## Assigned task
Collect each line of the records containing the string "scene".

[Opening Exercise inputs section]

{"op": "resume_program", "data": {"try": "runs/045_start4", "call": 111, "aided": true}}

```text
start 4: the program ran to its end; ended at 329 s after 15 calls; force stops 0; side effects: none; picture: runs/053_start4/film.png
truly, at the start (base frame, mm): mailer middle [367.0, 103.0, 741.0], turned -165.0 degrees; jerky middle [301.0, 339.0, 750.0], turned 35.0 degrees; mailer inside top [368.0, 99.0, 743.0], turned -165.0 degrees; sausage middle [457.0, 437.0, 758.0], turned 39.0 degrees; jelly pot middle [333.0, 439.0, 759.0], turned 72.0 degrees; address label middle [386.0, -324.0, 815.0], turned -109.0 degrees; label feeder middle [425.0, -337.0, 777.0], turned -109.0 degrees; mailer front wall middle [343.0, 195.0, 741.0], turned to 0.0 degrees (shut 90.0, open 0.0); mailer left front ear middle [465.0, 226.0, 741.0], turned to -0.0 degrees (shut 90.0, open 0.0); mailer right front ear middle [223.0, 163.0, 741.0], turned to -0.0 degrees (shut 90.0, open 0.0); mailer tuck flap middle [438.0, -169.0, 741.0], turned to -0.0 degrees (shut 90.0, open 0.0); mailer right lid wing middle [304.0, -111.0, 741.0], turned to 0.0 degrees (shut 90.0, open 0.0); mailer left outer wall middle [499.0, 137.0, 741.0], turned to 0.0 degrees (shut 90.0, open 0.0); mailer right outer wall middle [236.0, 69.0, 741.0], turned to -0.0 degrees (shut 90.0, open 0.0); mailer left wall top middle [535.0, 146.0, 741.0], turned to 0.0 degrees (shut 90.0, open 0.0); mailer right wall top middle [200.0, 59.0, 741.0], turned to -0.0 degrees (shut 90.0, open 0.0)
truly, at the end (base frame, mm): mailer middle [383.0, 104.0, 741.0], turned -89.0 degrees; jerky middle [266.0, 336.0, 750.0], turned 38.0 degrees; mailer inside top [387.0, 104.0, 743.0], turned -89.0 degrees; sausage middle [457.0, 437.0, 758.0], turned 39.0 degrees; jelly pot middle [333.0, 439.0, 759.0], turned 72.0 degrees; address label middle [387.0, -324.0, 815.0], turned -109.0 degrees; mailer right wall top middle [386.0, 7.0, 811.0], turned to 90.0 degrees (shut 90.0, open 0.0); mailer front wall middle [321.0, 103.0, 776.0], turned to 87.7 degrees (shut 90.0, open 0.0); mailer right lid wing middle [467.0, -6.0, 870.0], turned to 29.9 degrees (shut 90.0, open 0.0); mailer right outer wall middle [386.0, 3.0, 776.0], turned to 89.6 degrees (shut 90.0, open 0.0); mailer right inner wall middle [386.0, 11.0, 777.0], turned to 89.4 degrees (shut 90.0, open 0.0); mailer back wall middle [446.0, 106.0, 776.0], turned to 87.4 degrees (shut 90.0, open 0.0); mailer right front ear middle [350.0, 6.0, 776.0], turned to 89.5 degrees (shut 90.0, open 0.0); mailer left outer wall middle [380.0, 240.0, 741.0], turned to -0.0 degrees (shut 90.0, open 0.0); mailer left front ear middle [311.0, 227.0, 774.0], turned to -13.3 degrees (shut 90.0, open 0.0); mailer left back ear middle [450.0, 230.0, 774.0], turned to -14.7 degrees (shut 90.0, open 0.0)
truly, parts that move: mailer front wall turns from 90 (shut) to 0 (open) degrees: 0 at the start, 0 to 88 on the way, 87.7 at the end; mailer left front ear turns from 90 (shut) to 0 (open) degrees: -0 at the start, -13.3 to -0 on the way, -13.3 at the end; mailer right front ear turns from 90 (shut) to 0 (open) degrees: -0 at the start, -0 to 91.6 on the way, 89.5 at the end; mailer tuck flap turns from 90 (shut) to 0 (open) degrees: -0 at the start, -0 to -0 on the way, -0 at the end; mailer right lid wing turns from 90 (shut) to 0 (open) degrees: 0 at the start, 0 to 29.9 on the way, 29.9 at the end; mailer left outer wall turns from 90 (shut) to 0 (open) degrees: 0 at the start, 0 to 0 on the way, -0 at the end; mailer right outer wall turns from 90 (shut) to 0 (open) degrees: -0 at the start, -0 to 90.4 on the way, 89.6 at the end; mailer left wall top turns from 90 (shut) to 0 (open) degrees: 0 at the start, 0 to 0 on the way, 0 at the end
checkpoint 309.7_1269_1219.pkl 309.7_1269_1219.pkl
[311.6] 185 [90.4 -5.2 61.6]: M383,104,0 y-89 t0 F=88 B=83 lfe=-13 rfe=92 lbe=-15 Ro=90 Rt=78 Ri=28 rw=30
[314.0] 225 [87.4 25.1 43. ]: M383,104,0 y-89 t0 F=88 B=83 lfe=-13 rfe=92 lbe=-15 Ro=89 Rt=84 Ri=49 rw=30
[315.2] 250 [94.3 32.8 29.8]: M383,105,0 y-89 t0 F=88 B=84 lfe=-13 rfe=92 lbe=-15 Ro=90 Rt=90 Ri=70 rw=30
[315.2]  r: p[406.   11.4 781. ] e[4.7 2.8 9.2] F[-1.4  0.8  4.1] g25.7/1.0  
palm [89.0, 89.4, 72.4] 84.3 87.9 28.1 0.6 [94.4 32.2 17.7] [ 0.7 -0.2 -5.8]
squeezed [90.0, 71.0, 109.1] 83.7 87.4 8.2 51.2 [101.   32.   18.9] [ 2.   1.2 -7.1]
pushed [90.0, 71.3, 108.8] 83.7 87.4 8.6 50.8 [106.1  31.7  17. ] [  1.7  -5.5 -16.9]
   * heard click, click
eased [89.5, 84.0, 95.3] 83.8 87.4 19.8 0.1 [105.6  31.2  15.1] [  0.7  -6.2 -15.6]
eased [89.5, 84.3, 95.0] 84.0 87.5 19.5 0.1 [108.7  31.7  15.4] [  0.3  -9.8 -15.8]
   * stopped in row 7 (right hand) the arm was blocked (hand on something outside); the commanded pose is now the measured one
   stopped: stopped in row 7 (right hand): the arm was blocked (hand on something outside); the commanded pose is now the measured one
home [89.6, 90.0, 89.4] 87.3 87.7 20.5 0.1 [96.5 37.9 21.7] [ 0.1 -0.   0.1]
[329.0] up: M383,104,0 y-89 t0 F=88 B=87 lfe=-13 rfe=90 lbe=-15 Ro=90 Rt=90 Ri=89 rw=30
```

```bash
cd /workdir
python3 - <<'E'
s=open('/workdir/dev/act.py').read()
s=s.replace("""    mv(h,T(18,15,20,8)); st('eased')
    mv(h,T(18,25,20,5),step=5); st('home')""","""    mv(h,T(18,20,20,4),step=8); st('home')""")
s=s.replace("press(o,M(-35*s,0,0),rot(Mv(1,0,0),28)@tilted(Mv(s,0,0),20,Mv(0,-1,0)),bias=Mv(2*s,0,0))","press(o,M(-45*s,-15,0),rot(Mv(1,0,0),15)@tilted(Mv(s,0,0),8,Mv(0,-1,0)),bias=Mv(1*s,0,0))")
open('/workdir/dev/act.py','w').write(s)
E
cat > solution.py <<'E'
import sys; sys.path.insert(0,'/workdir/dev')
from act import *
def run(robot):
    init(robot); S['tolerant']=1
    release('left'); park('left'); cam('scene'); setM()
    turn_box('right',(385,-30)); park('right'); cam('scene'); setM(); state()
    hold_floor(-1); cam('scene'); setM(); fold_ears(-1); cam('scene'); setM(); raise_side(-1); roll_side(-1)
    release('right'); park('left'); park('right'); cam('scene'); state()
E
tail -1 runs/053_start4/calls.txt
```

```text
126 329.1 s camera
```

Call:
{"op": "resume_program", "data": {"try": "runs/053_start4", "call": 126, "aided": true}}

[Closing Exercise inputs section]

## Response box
    release('left'); park('left'); cam('scene'); setM()
    turn_box('right',(385,-30)); park('right'); cam('scene'); setM(); state()
    hold_floor(-1); cam('scene'); setM(); fold_ears(-1); cam('scene'); setM(); raise_side(-1); roll_side(-1)
    release('right'); park('left'); park('right'); cam('scene'); state()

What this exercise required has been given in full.